Sustainability is a fundamental principle underlying managed wildlife harvests. Particularly for black bears, hunting is a primary population management tool used by many jurisdictions throughout their range. In many managed vertebrate populations, the selective pressures of human activities have raised concern regarding their long-term evolutionary consequences2,63; however, robust evidence is lacking14. Despite this concern, hunting is an important component of many conservation programs and can provide economic and social incentives to encourage support for wildlife conservation64,65, including mitigating the socioeconomic and political costs of the coexistence with wildlife66,67. In the USA, a large percentage of funding for wildlife conservation originates from the Federal Aid in Wildlife Restoration Act (which taxes firearms and ammunition), and hunting licenses68,69. Overall, the potential role of hunting in conservation, with some conditions, has been recognized by the IUCN70.
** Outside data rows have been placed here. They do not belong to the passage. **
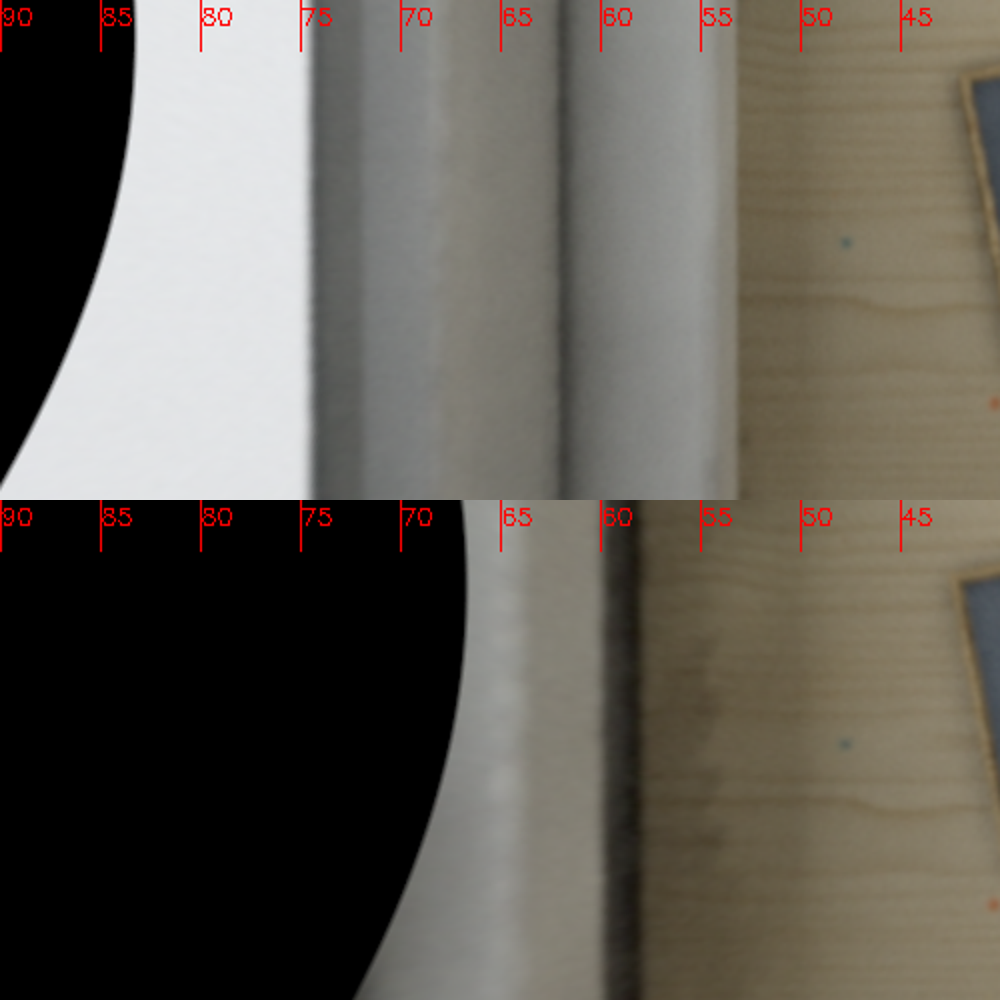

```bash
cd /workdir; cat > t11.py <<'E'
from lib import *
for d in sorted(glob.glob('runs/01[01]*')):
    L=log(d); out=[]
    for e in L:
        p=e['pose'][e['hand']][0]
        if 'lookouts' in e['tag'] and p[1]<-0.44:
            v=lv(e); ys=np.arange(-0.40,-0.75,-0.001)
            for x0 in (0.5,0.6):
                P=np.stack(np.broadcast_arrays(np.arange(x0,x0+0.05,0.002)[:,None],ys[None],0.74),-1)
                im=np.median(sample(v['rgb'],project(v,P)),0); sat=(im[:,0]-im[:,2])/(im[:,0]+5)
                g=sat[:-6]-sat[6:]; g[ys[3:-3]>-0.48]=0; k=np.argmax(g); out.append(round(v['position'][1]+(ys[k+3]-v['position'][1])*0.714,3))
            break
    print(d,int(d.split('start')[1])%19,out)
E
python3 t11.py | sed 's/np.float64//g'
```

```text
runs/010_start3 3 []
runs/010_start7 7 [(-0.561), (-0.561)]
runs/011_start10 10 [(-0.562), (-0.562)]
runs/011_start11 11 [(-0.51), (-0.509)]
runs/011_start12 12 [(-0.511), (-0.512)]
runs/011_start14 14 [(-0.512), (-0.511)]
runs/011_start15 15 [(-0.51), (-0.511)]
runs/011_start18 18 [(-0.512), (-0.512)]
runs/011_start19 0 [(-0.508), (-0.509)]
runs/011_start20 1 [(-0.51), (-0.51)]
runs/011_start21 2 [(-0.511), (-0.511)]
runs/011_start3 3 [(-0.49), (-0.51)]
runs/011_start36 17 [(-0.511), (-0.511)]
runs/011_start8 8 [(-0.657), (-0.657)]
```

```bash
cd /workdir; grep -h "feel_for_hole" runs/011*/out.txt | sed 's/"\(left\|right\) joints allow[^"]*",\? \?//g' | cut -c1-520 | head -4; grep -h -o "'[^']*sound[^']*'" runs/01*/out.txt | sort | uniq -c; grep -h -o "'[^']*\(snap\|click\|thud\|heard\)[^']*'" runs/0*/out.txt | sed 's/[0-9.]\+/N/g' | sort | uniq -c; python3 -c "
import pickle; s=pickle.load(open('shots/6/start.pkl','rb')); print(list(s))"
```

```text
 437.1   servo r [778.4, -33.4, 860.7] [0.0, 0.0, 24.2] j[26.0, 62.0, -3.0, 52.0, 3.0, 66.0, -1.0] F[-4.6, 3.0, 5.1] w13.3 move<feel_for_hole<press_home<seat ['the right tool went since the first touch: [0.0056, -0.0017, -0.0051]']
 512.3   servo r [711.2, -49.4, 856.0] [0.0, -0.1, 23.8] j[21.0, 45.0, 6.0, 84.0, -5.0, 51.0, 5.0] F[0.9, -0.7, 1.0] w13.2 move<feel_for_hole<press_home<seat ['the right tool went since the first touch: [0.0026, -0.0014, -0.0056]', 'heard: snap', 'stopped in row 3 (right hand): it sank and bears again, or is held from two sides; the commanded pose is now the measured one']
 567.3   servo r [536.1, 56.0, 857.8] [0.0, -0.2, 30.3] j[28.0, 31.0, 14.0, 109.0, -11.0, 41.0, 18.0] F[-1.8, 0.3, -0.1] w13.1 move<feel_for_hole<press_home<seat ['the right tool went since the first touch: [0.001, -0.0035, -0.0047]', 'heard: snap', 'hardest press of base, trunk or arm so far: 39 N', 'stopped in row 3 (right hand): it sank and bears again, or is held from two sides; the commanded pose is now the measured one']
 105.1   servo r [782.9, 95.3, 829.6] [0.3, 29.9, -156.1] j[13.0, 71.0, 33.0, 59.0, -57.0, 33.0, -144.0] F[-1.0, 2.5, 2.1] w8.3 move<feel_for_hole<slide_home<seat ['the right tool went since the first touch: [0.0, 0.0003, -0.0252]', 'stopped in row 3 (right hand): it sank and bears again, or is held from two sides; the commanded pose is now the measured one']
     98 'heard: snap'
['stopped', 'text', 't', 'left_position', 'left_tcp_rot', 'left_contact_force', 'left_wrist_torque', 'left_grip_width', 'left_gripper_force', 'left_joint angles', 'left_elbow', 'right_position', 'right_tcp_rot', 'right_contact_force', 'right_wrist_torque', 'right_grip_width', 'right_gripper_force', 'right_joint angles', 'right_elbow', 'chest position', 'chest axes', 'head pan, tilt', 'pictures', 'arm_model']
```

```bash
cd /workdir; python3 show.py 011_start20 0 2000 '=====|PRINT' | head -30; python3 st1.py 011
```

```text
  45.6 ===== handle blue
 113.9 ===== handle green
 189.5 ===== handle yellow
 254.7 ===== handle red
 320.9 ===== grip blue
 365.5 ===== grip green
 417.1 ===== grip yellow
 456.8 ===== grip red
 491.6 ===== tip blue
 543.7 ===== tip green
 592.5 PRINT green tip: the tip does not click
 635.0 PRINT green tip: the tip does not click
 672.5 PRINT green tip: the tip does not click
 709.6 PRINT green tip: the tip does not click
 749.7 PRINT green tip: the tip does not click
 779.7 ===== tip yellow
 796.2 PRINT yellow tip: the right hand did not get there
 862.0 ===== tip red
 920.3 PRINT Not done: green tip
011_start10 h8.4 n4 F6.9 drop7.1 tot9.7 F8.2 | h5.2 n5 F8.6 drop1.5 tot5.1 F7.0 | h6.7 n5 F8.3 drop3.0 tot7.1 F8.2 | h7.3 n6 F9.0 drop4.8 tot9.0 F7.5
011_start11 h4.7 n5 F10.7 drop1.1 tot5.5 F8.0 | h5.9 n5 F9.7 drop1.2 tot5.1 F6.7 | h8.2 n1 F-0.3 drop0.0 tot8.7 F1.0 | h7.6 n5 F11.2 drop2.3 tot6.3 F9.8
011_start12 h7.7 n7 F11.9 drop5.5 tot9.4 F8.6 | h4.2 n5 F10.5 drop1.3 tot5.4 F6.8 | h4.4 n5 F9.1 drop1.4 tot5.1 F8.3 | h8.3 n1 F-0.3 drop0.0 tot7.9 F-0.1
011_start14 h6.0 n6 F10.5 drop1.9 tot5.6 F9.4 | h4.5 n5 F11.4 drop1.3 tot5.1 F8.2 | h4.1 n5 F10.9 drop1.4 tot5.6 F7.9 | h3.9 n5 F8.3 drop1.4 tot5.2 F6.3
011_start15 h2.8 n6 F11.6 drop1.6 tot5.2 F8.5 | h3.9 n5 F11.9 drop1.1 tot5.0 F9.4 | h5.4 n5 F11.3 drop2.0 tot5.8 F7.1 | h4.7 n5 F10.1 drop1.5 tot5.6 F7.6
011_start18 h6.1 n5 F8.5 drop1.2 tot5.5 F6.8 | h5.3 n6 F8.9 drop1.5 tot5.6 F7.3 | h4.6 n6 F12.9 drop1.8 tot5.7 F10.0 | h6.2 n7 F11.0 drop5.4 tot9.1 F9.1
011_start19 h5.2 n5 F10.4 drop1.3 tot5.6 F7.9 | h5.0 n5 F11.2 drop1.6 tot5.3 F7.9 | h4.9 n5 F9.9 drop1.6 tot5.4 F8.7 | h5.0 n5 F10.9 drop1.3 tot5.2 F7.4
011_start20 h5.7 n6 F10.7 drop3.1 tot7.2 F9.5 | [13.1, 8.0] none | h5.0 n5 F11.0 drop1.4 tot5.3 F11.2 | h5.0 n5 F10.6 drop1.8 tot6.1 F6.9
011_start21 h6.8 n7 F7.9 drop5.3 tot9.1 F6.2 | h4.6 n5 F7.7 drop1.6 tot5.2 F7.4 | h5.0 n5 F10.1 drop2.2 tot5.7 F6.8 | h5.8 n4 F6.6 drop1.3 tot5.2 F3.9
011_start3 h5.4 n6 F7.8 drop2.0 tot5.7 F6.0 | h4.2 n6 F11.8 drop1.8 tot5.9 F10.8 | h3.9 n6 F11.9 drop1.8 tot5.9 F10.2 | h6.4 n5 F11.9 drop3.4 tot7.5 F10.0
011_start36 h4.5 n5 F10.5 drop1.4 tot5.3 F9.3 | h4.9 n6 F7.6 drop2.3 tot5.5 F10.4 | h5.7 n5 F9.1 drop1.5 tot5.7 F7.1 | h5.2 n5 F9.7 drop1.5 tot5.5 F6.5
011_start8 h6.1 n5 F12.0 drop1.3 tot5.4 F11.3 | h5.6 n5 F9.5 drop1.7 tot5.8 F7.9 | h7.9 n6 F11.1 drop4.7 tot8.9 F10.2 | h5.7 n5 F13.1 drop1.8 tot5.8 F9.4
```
The meta-analysis revealed that non-harvest anthropogenic was the greatest mortality source for unharvested populations, and the second greatest mortality source for harvested populations. A carnivore non-harvest mortality can occur under many different scenarios, such as poaching (i.e. illegal hunting or trapping in an area or time of year in which harvest is not allowed); a result of perceived or real threat to a person, property, or domestic animals; or retaliatory killing due to perceived economic loses71. As large carnivores, bears can threaten people or property, and are sometimes killed to reduce this threat, resulting in population sinks for bears in areas with more dense human populations72. However, low reported numbers of non-harvest mortalities does not necessarily infer a correspondingly low number of human-bear conflicts. For example, the presence of a hunting season, especially with liberal hunting regulations (e.g. year-round hunting, baiting allowed), can mask many defense of life or property mortalities because they are reported as sport kills72. On the other hand, the illegal killing of carnivores is often poorly quantified and understood due to its secretive nature73, yet its effects can be substantial. For example, poaching is the most likely cause of European Lynx (Lynx lynx) stagnated population growth74 and lack of expansion75 in certain populations. To reduce conflict, governments might implement lethal depredation management, which was found to decrease poaching of wolves in Wisconsin, USA67. The illegal killing of carnivores is an especially challenging conservation issue in socio-ecological systems76 and the relationship between harvest, poaching, and effective carnivore management is complex. For recolonizing black bear populations in North America, increased abundance or density will inevitably result in more conflicts, and a combination of factors such as education and outreach, garbage ordinances, and adverse conditioning, can help decrease non-harvest anthropogenic mortalities77 as well as improve public attitudes and tolerance78.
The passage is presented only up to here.